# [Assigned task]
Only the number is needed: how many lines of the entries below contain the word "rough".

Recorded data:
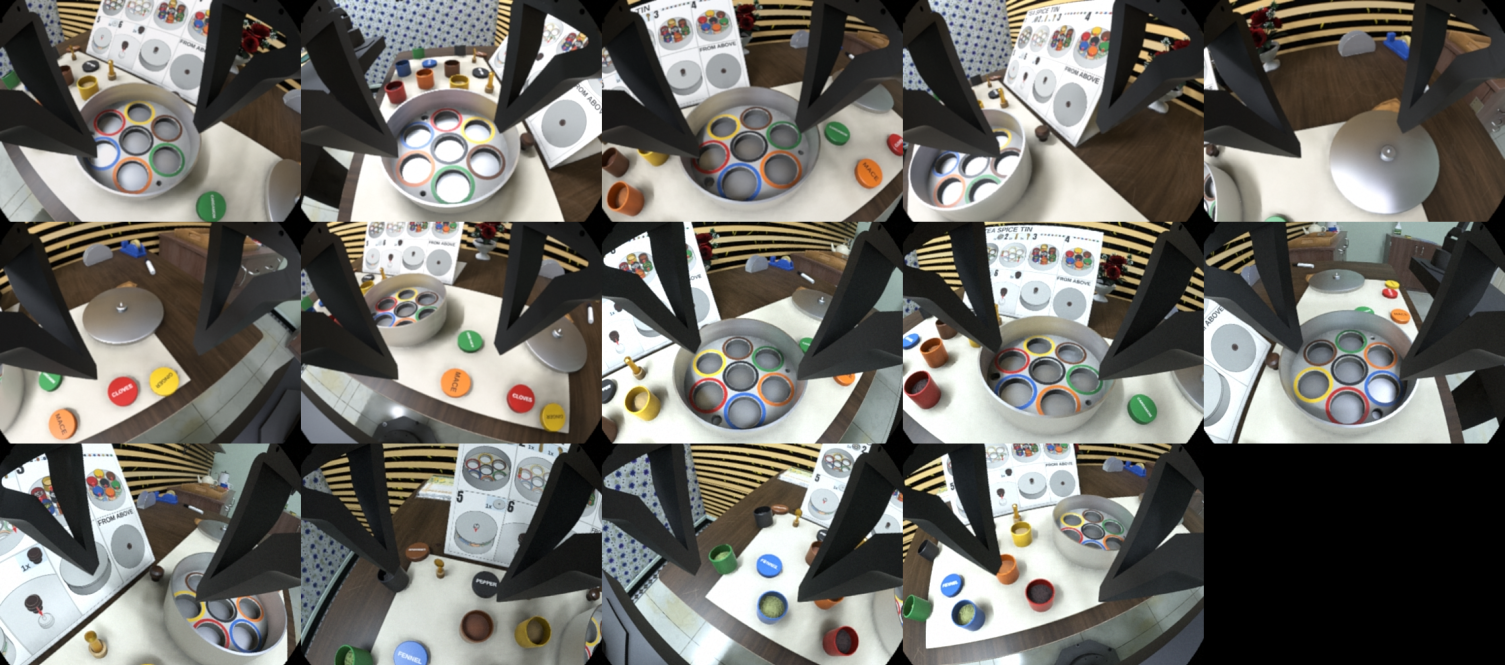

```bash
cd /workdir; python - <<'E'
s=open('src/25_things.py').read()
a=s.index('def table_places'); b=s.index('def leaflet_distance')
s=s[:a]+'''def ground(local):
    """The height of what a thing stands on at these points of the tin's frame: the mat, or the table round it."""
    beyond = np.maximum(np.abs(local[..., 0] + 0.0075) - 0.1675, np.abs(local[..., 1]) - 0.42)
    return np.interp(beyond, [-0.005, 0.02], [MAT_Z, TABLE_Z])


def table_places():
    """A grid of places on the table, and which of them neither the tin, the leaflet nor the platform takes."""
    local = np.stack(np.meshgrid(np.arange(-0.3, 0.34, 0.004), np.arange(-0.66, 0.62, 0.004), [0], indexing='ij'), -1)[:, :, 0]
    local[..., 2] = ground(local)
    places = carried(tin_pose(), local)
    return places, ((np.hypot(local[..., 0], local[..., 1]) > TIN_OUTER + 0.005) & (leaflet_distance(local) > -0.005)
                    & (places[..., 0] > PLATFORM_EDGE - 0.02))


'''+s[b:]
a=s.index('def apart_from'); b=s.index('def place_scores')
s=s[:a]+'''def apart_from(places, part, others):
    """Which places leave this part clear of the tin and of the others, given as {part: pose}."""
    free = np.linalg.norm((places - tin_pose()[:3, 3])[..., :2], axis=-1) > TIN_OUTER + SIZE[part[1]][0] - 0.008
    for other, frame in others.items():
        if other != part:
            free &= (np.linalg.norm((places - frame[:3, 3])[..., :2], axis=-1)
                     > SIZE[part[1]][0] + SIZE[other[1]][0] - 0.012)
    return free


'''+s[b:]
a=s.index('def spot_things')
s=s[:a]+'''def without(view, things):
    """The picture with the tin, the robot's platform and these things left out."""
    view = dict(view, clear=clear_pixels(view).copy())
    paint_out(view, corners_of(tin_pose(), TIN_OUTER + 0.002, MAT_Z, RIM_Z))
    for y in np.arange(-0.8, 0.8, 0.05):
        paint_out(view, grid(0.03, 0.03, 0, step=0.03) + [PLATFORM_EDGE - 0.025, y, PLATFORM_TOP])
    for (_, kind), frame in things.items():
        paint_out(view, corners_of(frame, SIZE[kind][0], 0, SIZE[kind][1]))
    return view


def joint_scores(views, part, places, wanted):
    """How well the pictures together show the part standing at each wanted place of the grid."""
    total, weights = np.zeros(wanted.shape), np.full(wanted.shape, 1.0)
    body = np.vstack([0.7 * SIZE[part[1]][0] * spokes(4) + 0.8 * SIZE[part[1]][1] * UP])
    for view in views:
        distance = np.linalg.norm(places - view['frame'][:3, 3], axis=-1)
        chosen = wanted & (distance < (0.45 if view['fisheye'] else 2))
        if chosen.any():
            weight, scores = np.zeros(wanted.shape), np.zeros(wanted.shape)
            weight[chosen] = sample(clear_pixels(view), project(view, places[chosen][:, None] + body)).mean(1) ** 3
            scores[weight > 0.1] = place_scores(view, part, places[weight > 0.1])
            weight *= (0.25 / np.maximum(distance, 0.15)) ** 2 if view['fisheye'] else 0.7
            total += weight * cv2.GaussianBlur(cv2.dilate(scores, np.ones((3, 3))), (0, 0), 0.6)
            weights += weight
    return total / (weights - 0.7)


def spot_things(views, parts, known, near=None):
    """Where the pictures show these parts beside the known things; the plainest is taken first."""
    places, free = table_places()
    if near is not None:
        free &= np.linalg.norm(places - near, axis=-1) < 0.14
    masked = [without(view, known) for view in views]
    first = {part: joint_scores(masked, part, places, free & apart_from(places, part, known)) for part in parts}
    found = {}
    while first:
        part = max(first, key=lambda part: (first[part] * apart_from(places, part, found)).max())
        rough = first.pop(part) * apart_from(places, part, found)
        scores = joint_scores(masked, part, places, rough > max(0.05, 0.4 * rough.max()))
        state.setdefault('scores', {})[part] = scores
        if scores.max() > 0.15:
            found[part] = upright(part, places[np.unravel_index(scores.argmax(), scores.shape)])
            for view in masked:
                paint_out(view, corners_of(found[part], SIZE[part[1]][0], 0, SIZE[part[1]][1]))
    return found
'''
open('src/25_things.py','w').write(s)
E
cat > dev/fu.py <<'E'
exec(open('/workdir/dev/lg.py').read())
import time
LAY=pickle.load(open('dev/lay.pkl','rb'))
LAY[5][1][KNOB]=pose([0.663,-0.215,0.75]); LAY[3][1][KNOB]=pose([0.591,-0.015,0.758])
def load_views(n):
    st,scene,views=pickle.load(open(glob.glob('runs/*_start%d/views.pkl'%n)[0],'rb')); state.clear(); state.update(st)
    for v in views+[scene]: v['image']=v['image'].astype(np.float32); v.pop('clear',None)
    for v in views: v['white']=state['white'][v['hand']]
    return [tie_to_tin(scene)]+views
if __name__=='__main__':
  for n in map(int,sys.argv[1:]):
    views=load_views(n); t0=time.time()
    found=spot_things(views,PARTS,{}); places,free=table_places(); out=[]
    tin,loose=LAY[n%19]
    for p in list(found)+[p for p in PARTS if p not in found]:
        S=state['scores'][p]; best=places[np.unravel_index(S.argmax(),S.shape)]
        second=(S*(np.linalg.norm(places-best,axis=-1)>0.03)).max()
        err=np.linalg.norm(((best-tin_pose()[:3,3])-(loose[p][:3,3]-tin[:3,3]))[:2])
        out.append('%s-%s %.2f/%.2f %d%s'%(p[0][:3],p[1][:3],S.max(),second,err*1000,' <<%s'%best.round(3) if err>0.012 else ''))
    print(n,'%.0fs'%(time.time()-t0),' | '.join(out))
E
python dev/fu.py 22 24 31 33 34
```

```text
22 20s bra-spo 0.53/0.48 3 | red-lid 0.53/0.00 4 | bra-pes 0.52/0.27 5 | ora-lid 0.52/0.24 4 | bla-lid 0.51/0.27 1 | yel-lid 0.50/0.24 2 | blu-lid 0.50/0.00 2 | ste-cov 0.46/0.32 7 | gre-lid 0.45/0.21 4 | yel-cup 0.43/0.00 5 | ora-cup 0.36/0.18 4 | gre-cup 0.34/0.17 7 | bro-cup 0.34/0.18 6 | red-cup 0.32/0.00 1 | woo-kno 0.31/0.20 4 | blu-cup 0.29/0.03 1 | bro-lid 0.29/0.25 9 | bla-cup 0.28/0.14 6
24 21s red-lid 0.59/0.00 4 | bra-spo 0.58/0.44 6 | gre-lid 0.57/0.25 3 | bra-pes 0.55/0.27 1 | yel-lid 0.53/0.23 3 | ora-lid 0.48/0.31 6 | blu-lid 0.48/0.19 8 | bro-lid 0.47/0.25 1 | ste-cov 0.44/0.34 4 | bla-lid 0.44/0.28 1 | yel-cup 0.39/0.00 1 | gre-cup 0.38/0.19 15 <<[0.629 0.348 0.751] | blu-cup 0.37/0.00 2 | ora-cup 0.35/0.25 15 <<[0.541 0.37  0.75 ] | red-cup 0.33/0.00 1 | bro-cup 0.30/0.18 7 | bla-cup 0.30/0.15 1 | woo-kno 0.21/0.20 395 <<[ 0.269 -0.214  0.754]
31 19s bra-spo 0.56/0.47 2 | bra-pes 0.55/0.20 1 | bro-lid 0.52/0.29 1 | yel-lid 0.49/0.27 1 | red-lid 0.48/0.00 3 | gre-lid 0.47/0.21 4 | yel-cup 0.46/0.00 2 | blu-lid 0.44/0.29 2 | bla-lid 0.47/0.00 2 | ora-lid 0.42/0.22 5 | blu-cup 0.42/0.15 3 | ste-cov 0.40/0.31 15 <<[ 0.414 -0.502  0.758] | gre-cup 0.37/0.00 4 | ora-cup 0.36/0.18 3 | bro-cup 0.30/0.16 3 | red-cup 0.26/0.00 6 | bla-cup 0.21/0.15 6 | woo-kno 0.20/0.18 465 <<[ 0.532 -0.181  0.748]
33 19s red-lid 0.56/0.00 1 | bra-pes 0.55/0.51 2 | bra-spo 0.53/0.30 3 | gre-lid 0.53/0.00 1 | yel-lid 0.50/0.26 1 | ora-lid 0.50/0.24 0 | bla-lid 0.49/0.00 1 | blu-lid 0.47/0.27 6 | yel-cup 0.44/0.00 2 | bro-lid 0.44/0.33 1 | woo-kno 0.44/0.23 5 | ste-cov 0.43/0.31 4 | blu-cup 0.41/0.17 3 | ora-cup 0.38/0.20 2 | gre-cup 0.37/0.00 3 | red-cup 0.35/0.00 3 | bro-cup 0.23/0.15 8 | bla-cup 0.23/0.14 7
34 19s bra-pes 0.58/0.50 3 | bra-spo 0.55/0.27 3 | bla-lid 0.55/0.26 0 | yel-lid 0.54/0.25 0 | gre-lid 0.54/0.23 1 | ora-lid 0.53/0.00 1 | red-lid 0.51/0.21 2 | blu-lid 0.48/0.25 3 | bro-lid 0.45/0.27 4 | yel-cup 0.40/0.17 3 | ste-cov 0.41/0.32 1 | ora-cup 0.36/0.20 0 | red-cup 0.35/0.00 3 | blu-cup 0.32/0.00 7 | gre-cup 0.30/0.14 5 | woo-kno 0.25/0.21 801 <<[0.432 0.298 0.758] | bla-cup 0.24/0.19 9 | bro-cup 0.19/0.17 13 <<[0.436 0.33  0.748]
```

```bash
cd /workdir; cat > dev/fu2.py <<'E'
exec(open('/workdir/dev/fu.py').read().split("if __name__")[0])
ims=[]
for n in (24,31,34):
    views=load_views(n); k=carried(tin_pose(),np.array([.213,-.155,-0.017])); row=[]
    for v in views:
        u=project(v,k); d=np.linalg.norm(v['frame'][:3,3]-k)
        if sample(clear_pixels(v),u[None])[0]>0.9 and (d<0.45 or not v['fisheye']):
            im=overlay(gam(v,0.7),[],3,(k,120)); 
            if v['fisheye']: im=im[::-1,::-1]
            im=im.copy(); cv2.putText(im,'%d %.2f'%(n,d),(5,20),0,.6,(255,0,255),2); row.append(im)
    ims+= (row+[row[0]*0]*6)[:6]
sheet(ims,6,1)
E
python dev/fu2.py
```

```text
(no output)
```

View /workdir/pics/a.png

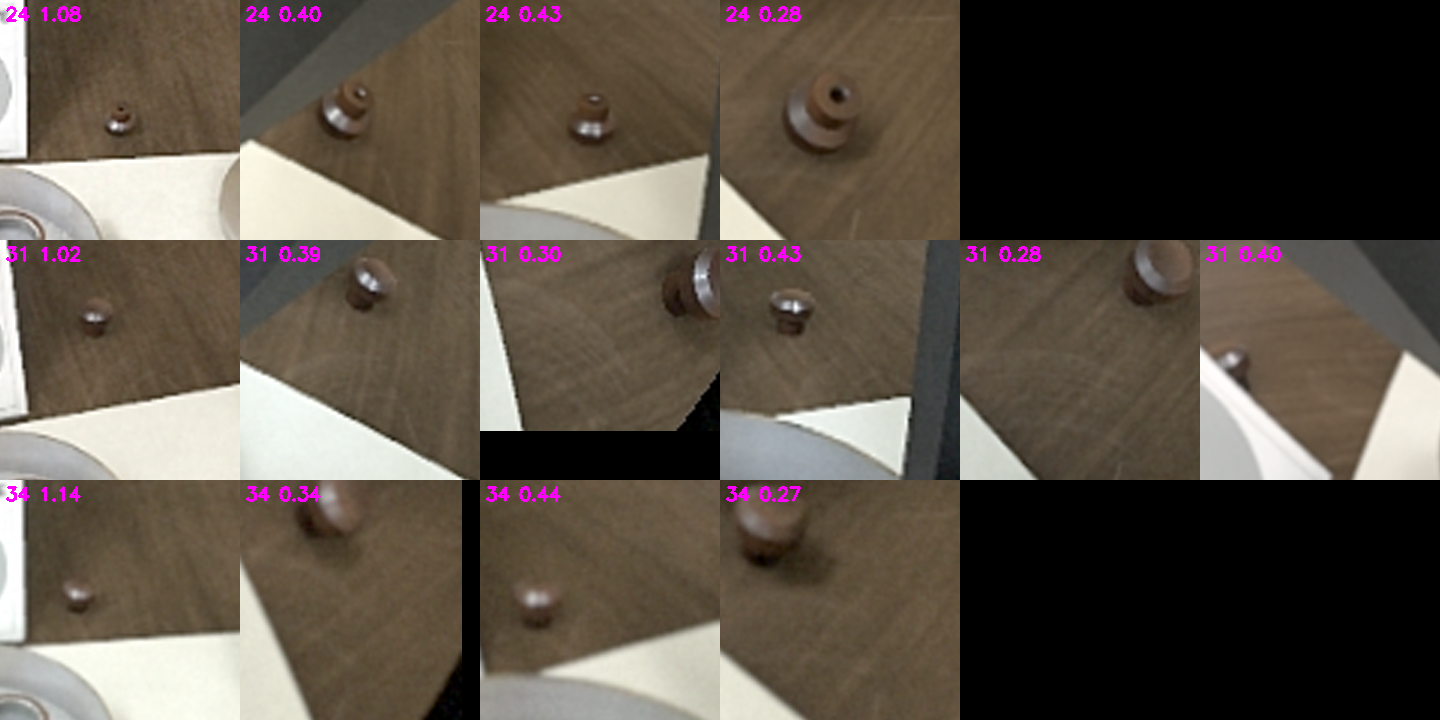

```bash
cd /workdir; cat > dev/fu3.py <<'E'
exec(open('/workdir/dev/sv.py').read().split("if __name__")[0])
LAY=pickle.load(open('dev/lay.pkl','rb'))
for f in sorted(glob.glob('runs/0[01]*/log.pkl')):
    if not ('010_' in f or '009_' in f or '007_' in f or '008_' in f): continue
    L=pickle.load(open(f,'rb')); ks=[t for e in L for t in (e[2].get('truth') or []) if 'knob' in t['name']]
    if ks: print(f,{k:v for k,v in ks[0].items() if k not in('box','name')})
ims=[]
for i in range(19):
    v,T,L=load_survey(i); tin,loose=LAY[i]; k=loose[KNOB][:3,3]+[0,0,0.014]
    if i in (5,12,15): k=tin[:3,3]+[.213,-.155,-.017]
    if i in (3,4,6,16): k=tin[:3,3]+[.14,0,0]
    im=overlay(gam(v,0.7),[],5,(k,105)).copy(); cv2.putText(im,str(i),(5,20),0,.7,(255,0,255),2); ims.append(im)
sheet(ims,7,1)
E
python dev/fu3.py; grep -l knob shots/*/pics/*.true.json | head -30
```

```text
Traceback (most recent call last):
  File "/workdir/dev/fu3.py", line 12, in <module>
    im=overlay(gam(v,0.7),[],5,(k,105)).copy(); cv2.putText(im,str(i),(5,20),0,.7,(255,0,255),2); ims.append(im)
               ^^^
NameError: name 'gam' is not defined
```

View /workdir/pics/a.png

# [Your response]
2